Wu et al. (2026) Phenology-Aware Collaborative Decision-Making and AG-PSTC Algorithm for Precision Irrigation in Smart Tea Gardens
Identification
- Journal: Electronics
- Year: 2026
- Date: 2026-03-30
- Authors: Luofa Wu, Helai Liu, Shifu Shu, Chun Ye
- DOI: 10.3390/electronics15071429
Research Groups
- Agricultural Engineering Institute, Jiangxi Academy of Agricultural Sciences, Nanchang, China
Short Summary
This study develops a precision irrigation system for smart tea gardens, integrating a Phenology-Aware Collaborative Decision-Making (PACD) model and an Adaptive Gain Predictive Super-Twisting Sliding Mode Control (AG-PSTC) algorithm. The system effectively mitigates time delays and nonlinear interference while dynamically adjusting irrigation based on actual plant needs, significantly improving precision and suppressing false irrigation commands caused by biomass fluctuations from plucking.
Objective
- To design a precision irrigation system for smart tea gardens that overcomes challenges such as significant time delays, nonlinear interference, and phenological biomass fluctuations (e.g., from plucking), which cause traditional irrigation models to fail in precise water supply.
Study Configuration
- Spatial Scale: Experimental base located in the tea plantation of the Jiangxi Academy of Agricultural Sciences, Gao’an City, Jiangxi Province, China (28°25′18″ N, 115°13′07.71″ E), with an elevation ranging from 85 meters to 122 meters. The core experimental area covers 533,300 square meters, with standardized planting zones accounting for 78% of the total area. The soil type is predominantly red soil, and slopes range from 0° to 15°. Soil moisture sensors were deployed at a depth of 20 centimeters.

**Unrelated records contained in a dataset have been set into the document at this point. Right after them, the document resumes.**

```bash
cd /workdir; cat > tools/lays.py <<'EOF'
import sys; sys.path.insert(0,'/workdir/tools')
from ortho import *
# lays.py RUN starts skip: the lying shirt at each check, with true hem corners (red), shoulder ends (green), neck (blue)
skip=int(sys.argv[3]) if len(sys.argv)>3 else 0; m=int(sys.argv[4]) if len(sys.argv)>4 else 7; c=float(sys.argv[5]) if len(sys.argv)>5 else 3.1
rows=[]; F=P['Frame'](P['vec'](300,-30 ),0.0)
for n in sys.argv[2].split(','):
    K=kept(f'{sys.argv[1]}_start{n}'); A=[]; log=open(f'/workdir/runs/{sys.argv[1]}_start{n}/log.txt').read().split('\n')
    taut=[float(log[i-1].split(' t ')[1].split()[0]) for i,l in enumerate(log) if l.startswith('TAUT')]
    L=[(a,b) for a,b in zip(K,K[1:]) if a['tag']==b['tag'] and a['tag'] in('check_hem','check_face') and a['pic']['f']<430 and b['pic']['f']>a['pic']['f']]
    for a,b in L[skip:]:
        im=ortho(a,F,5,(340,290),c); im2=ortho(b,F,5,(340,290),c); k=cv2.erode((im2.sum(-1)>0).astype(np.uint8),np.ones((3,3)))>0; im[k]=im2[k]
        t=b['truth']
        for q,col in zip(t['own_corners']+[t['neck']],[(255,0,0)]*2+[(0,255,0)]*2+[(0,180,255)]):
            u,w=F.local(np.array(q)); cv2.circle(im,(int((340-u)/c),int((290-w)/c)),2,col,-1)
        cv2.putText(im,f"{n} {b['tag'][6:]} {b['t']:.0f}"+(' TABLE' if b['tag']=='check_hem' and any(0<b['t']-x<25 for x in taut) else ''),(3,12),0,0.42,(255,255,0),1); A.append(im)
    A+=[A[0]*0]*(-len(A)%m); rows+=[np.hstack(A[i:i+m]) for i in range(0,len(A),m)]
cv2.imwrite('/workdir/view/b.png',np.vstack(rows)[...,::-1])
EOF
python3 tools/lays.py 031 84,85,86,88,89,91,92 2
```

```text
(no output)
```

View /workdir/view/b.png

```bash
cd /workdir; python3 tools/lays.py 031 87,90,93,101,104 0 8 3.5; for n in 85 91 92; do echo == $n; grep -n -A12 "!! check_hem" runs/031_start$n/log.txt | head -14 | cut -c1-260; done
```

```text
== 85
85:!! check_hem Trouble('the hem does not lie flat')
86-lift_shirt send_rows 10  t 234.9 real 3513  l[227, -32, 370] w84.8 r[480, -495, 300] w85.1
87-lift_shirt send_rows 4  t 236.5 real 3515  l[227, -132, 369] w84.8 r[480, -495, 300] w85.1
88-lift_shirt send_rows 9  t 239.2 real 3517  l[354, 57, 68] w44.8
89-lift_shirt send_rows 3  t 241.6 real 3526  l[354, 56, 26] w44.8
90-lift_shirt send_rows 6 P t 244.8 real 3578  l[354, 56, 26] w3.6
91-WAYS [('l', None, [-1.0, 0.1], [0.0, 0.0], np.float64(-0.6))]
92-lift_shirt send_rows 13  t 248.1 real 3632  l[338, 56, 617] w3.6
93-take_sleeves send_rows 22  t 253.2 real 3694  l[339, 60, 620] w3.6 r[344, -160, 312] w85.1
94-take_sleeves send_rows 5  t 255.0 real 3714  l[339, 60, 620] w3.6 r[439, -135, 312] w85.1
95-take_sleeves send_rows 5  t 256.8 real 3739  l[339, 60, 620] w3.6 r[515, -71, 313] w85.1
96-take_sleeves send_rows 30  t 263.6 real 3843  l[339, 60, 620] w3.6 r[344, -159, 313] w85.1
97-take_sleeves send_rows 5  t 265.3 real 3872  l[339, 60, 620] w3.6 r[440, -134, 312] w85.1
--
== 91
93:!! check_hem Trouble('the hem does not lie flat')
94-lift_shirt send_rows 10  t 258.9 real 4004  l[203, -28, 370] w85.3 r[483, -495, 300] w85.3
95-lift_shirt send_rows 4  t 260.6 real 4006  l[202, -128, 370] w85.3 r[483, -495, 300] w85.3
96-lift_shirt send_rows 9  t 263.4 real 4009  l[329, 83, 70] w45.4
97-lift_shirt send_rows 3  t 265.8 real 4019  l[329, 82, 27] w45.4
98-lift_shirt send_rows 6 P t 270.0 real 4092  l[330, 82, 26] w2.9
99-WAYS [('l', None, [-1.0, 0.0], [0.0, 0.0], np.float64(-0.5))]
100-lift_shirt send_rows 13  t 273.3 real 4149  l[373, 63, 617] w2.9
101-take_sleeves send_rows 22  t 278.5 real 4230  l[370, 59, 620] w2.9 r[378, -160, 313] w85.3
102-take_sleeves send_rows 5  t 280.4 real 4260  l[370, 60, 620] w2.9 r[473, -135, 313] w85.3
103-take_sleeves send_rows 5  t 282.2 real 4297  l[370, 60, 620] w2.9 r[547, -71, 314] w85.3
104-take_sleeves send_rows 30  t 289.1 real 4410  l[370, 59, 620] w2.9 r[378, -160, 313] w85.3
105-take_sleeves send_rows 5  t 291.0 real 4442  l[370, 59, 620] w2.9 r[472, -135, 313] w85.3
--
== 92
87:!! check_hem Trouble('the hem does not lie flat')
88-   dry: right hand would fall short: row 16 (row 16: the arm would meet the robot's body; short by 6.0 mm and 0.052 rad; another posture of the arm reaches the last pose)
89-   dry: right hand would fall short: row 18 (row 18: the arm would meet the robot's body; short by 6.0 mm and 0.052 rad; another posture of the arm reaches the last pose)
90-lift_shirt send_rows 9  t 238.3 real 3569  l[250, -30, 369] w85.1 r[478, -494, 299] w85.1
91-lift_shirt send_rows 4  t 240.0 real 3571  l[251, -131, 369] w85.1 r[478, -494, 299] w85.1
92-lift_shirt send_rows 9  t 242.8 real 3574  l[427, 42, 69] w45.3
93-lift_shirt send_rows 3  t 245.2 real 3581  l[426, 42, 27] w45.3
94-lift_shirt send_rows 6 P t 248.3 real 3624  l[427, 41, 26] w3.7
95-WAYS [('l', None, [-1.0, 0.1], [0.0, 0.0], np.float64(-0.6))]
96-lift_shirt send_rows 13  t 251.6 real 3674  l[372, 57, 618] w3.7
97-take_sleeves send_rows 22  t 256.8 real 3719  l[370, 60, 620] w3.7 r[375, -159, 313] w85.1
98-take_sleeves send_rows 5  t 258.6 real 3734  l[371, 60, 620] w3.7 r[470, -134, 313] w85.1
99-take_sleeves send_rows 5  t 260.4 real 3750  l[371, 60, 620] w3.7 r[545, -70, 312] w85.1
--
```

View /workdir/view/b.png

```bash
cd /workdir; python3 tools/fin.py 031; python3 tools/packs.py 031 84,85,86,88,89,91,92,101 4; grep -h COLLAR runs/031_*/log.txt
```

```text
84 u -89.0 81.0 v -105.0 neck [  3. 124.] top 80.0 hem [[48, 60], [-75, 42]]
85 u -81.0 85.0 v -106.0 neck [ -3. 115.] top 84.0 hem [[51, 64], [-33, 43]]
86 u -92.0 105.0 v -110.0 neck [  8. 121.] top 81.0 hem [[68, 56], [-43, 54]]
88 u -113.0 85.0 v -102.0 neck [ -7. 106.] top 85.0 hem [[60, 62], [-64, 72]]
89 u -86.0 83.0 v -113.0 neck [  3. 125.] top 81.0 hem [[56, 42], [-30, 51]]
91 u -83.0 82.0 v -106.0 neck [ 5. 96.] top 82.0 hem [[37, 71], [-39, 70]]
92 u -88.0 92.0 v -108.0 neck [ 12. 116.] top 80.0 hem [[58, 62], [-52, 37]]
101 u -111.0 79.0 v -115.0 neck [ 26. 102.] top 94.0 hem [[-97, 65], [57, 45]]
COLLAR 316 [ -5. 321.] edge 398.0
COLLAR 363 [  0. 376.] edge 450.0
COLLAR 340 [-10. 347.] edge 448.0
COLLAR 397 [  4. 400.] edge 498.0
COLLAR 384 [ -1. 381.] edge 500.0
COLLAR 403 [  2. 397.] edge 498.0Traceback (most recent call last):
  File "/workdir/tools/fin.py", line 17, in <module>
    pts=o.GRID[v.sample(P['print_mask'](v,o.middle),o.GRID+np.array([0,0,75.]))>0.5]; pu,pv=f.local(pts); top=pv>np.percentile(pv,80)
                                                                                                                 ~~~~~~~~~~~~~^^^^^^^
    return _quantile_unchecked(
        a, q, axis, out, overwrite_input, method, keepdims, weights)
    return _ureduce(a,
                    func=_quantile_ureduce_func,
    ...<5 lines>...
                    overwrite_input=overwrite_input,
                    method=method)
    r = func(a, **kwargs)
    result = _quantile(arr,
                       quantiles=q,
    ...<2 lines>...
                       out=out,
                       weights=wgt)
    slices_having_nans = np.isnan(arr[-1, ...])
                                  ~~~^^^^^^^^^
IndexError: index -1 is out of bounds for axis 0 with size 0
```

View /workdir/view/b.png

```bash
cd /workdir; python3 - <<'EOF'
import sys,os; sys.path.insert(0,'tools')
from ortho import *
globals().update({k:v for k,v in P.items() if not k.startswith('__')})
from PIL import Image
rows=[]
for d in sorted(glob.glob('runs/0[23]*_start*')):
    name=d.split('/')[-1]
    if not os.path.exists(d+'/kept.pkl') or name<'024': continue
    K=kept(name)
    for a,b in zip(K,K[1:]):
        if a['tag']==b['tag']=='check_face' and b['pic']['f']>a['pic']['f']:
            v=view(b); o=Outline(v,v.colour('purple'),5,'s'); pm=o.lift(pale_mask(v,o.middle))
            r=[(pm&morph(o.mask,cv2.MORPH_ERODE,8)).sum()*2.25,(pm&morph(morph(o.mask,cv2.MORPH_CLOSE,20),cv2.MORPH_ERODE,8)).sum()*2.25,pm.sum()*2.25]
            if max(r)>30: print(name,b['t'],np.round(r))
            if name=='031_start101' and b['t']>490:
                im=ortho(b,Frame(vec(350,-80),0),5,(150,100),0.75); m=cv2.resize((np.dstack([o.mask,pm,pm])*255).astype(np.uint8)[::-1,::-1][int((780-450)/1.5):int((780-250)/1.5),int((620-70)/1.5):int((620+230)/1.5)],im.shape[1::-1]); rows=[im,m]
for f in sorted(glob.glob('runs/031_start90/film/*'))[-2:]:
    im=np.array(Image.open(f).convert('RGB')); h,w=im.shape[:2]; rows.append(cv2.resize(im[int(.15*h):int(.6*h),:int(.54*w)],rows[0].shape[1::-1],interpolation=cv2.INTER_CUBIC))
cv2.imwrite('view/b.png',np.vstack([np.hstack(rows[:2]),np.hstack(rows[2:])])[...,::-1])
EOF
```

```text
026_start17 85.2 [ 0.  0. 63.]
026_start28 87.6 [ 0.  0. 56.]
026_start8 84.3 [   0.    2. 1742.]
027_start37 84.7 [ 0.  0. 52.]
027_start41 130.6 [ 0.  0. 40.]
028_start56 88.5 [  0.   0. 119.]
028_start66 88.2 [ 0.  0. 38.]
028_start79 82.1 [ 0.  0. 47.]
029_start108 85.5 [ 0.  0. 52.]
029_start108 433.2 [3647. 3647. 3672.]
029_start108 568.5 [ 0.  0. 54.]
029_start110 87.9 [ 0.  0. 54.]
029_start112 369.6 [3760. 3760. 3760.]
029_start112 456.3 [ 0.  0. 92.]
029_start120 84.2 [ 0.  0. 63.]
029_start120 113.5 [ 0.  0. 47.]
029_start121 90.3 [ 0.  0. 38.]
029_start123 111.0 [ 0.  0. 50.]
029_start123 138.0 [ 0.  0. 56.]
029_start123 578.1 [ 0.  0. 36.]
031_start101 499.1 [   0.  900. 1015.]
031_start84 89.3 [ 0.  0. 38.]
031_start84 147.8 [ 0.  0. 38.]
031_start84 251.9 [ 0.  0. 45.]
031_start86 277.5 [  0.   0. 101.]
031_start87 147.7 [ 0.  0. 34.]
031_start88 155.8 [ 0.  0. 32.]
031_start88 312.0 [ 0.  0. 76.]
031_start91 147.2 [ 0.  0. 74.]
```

- Temporal Scale: Simulation experiments were conducted over a 60-day cycle. Field verification was performed in June 2025 during the tea picking season. Model parameters (α and β) were calibrated using historical data collected from 20 fixed monitoring points spanning three growth cycles (2023 to 2025).
Methodology and Data
- Models used:
- Phenology-Aware Collaborative Decision-Making (PACD) model.
- Adaptive Gain Predictive Super-Twisting Sliding Mode Control (AG-PSTC) algorithm.
- "Temperature–time–water" phenological reference growth model.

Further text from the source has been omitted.